The Roth IRA’s assertion that the email did not specify the duration of the extension of the partnership agreement was also without merit because it stated that the fund would be extended until 2021.
Takeaways: The court granted UCP’s motion for summary judgment on other grounds as well, but its ruling that UCP’s email was a “written instrument” sufficient to effectuate an amendment to the partnership agreement is a reminder for attorneys who advise partnership and LLC owners to include clear procedures for effectuating amendments in their partnership or operating agreements. In addition, attorneys should advise clients that informal communications through emails or text messages could be viewed as evidence of a contractual amendment, particularly if the agreement allows electronic writings.
California Passes Pay Transparency and Reporting Law
S.B. 1162, 2021-22 Reg. Sess. (Cal. 2022)
On August 30, 2022, the California Senate passed SB-1162. The bill, which awaits Governor Gavin Newsom’s signature, would require employers of fifteen or more employees to include the pay scale for positions in their job postings and require third parties that publish job postings to include pay scales.

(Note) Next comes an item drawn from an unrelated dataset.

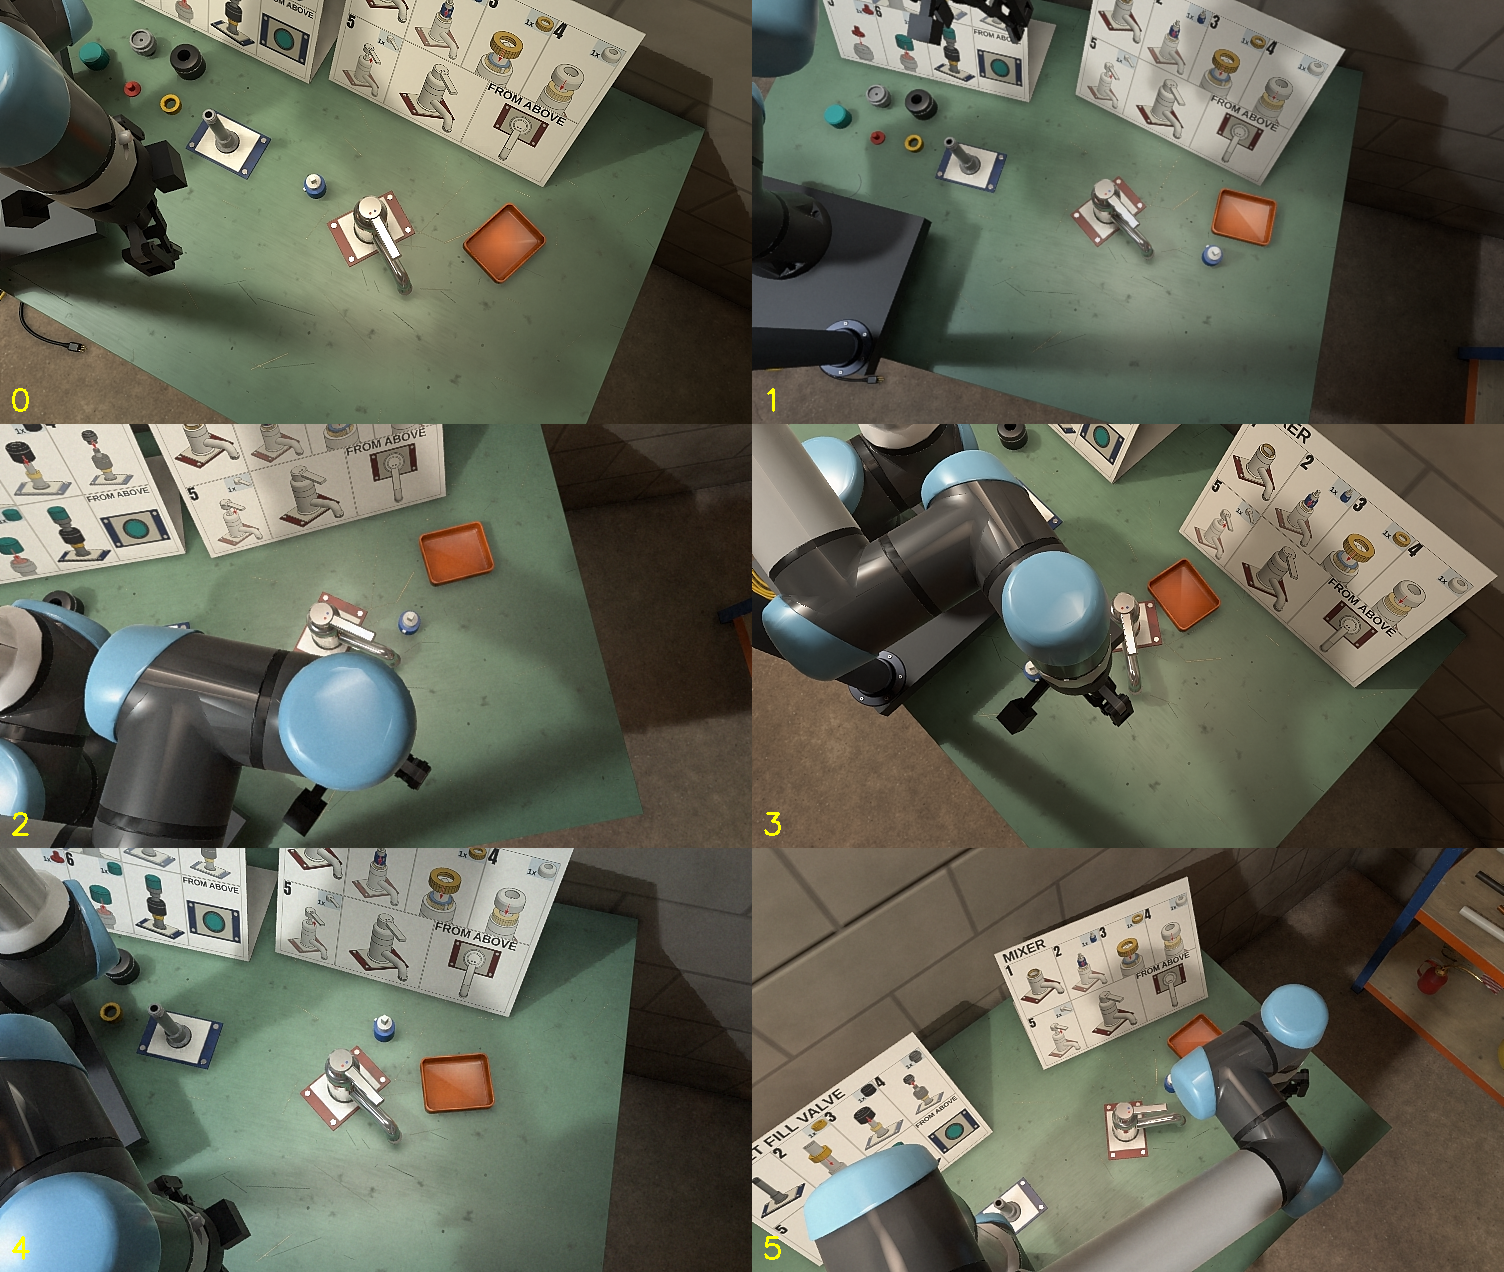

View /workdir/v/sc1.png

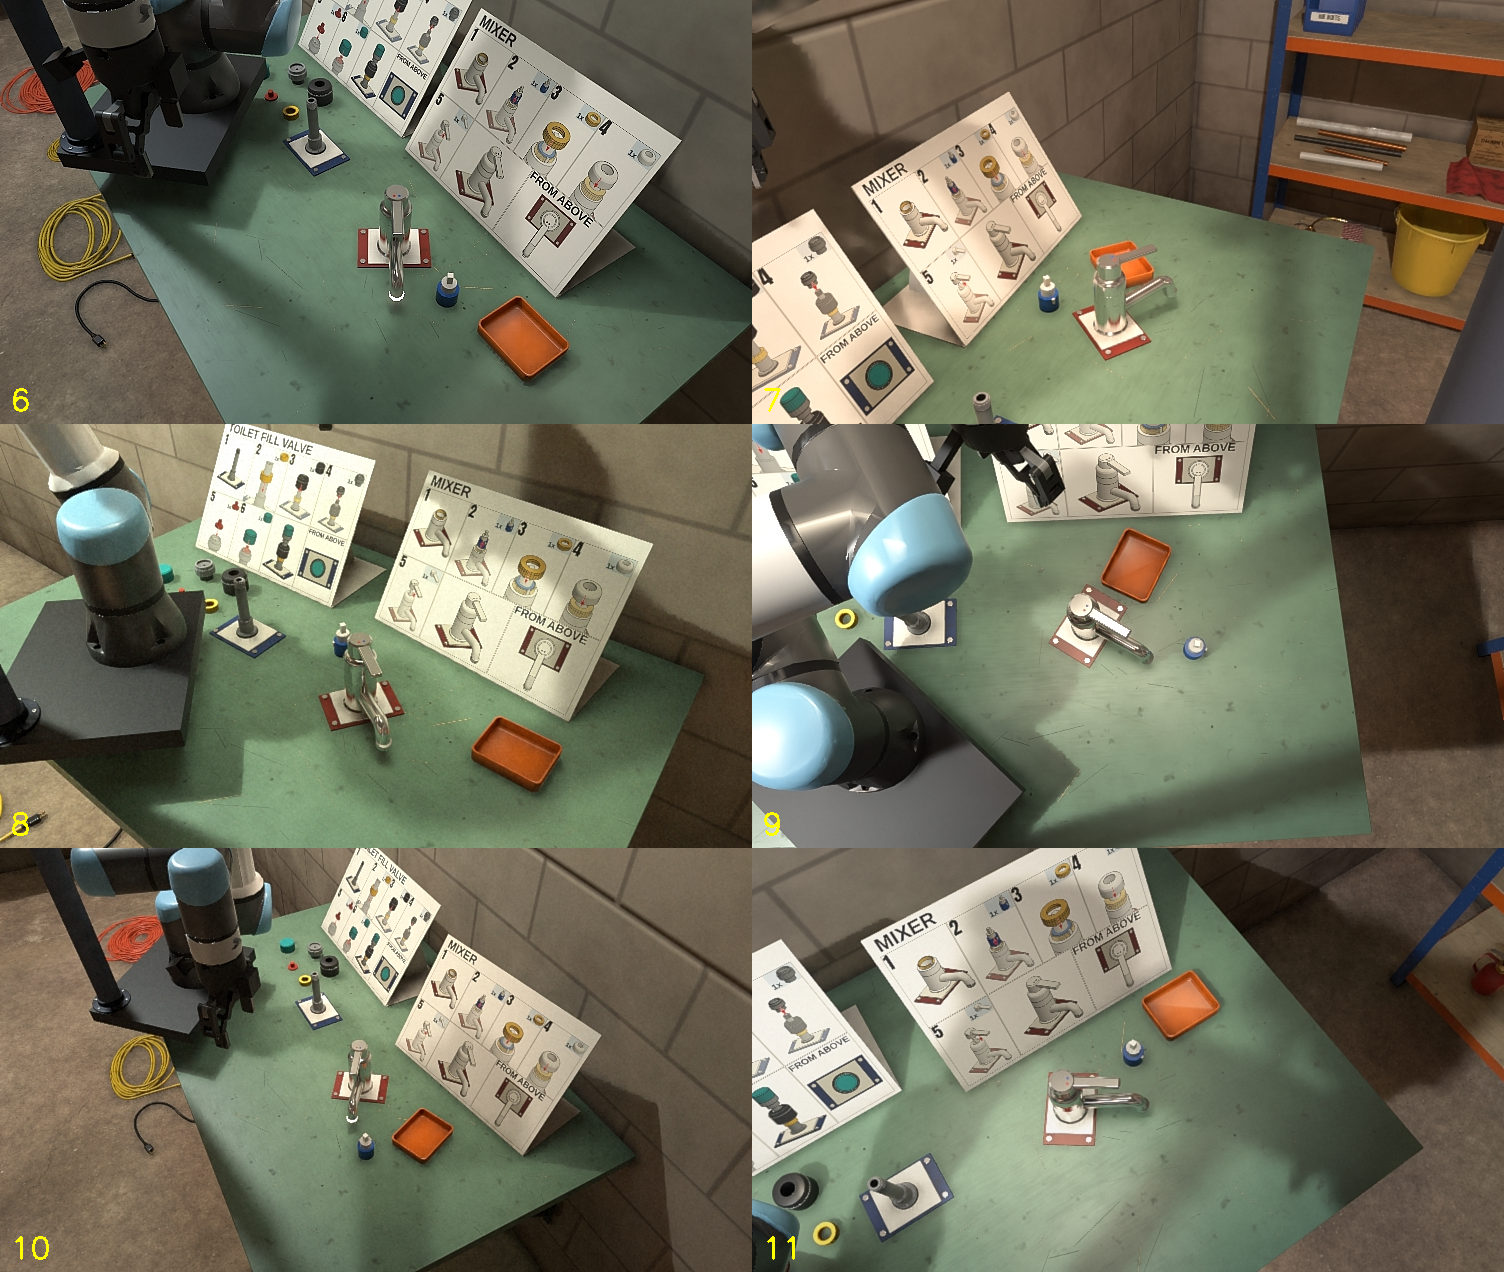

California’s bill, if enacted, goes beyond other pay transparency laws in that it would require private employers of 100 or more employees to submit a pay data report to the Civil Rights Department within the Business, Consumer Services, and Housing Agency that includes the median and mean hourly rate for each combination of race, ethnicity, and sex within each job category. If the private employer has 100 or more employees hired through labor contractors, a separate pay data report would be required for those employees. The report must be provided no later than the second Wednesday of May 2023 and annually thereafter. The bill would authorize a penalty of up to $100 per employee for failure to submit the pay data report and up to $200 per employee for subsequent failures.
Takeaways: If Governor Newsom signs the bill, California will join Illinois in requiring pay reporting. Similar pay transparency laws have been passed in Colorado, New York City, and Washington state.